The object of the present invention is to provide a metal corrosion
inhibitor which is applicable to various metals employed in cooling
systems of internal-combustion engines and is usable for a long
term without lowering the excellent anti-corrosive property.
A further object of the invention is to provide a metal corrosion
inhibitor which can be diluted with an aqueous liquor and can be
employed in combination with a usual anti-freezing agent.
The present invention provides a metal corrosion inhibitor
comprising per 100 parts by weight of (a) benzoic acid and/or a
benzoate (calculated as benzoic acid), 1.3 to 20 parts by weight of
(b) nitrous acid and/or a nitrite (calculated as nitrous acid), 3.8
to 120 parts by weight of (c) phosphoric acid and/or a phosphate
(calculated as phosphoric acid), and 1 to 20 parts by weight of (d)
at least one member selected from mercaptobenzothiazole, its salts,
benzotriazole and tolyltriazole (the amount of the salts of
mercaptobenzothiazole being calculated as
mercaptobenzothiazole).
Examples of the benzoate employed in the present invention are
sodium benzoate and potassium benzoate. Benzoic acid and benzoates
may be employed singly or in admixture thereof. Examples of the
nitrite employed in the present invention are sodium nitrite and
potassium nitrite. Nitrous acid and nitrites may be employed singly
or in admixture thereof. Examples of the phosphate employed in the
present invention are sodium dihydrogenphosphate, disodium
hydrogenphosphate, trisodium phosphate, potassium
dihydrogenphosphate, dipotassium hydrogenphosphate and tripotassium
phosphate. Phosphoric acid and phosphates may be employed singly or
in admixture thereof. As the salts of mercaptobenzothiazole, sodium
salt and potassium salt are preferably employed in the present
invention.
As the amount of the above components (b), (c) and (d) per 100
parts by weight of the component (a) calculated as benzoic acid,
1.3 to 20 parts by weight of the component (b) calculated as
nitrous acid, 3.8 to 120 parts by weight of the component (c)

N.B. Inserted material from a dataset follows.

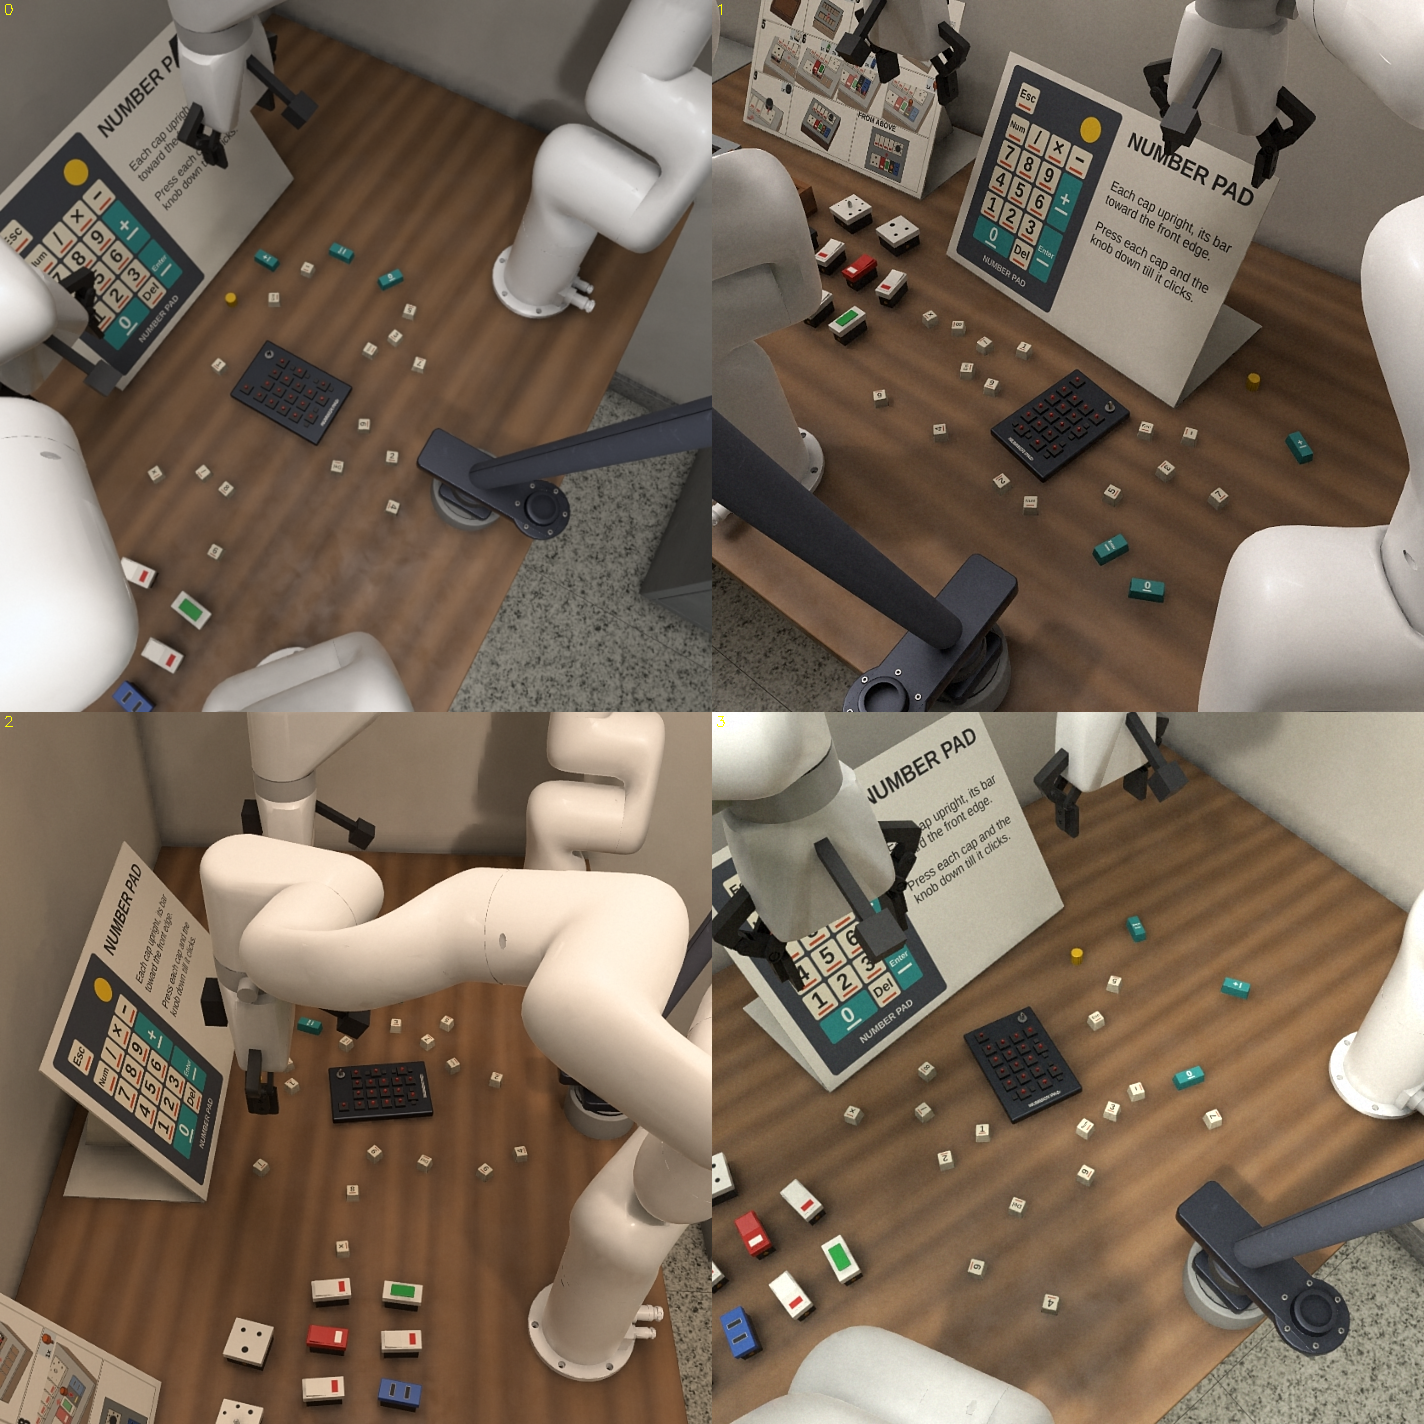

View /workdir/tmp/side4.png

calculated as phosphoric acid, and 1 to 20 parts by weight of the
component (d) (the amount of the salt of mercaptobenzothiazole
being calculated as mercaptobenzothiazole) are respectively
employed. When the amount of the component (b) is less than the
above range, the anti-corrosive property to steel and cast iron is
insufficient, and when the amount is greater than the above range,
the anti-corrosive effect to aluminum and cast aluminum of other
components is lowered. When the amount of the component (c) is less
than the above range, the anti-corrosive property to aluminum and
cast aluminum is poor, and when the amount is greater than the
above range, the anti-corrosive effect to copper and brass of other
components is lowered. When the amount of the component (d) is less
than the above range, the anti-corrosive property to copper and
brass is poor. The component (d) may be employed in an amount
greater than the above range, but is not economical. The
anti-corrosive property to solder of the corrosion inhibitor of the
invention is produced by the interaction between each
component.
The thus obtained metal corrosion inhibitor of the present
invention may be employed in the solid form. In that case, the
inhibitor is added to a cooling water as it is. The corrosion
inhibitor of the invention may also be prepared to a liquid
corrosion inhibitor to provide a commercially available product. In
that case, the inhibitor is dissolved in an appropriate amount of
water or an anti-freezing agent such as ethylene glycol. Although
the concentration of the inhibitor at the time of the preparation
is not particularly limited, in case of dissolving in water alone
or water containing a small amount of an anti-freezing agent, the
concentration is usually selected from 30 to 50% by weight, and in
case of dissolving in an anti-freezing agent, the concentration is
usually selected from 2 to 15% by weight. The thus prepared liquid
corrosion inhibitor is employed by adding to a cooling water.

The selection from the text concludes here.